SDSU senior guard Matt Bradley dribbles the ball during the second half of the game against Air Force on Dec. 28, 2022, in Viejas Arena. The Aztecs win 71-55 over the Falcons and moved to 10-3 on the season.

The Aztecs’ season hasn’t gotten off to the start that everyone hoped for. They dropped two games in Maui and another on a neutral floor to Saint Marys. As of December 30th, they stand at 10-3, with a good win over Ohio State but not much else to speak of. They’re 26th in KenPom, 31st in the NET, and 30th in Strength of Record. At the moment, most bracketologists have SDSU somewhere in the 8–9 range, which is disappointing given the high expectations  heading into the season.

Is there reason for optimism? What have we learned about this team so far? 

The name of the game is inconsistency:

If there is one word that describes the Aztecs so far, it is “inconsistent.” This team beat a good Ohio State team (16th in the NET, 14th in KenPom) by eleven on a neutral floor. Then a few games later, they needed a last second three pointer to beat UC Irvine (83rd, 104th) and needed a 15-2 run in the second half to beat Troy (120th, 140th) at home by five. They played really well against Arkansas until they gave up a four-point lead in the last seventeen seconds of regulation.

In their thirteen games played, they have four where they’ve shot 20% or worse from behind the arc and four where they’ve shot 44% or better from three. The league average is 33.4%.
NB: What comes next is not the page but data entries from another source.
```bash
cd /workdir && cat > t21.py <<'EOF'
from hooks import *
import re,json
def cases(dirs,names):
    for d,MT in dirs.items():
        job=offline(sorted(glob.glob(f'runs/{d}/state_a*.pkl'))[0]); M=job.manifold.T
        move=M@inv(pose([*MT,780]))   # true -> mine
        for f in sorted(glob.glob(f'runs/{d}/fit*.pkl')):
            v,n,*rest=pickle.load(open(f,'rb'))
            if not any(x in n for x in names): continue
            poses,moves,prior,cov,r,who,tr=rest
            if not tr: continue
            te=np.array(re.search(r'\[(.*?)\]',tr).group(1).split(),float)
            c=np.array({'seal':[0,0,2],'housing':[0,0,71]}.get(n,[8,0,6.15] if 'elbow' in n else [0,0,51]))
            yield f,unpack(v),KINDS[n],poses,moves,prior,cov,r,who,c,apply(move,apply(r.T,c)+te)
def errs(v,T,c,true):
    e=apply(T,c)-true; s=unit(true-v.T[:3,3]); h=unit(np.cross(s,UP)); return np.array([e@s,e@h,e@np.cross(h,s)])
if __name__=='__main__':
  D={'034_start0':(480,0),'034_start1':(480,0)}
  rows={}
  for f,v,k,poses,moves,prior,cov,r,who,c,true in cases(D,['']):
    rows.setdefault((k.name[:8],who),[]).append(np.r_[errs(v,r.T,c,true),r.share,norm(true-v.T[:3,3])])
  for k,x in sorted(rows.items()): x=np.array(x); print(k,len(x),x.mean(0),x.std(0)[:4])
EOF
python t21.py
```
The inconsistency can be seen with individual players too. Matt Bradley, for example, just dropped 27 points against Air Force on 75% shooting from the floor, including 6-7 from deep. Before anyone thinks, “Well yeah, it’s Air Force,” remember that Air Force is a top 10 team in terms of 3-point defense. Also, Bradley also only had 9 points against D-III Occidental and a meager 4 points on 29% shooting against Kennesaw State. The guy that dropped 23 points against the 7th best defense in the nation (Arkansas) also had only 8 points on 29% shooting against Cal St. Fullerton. 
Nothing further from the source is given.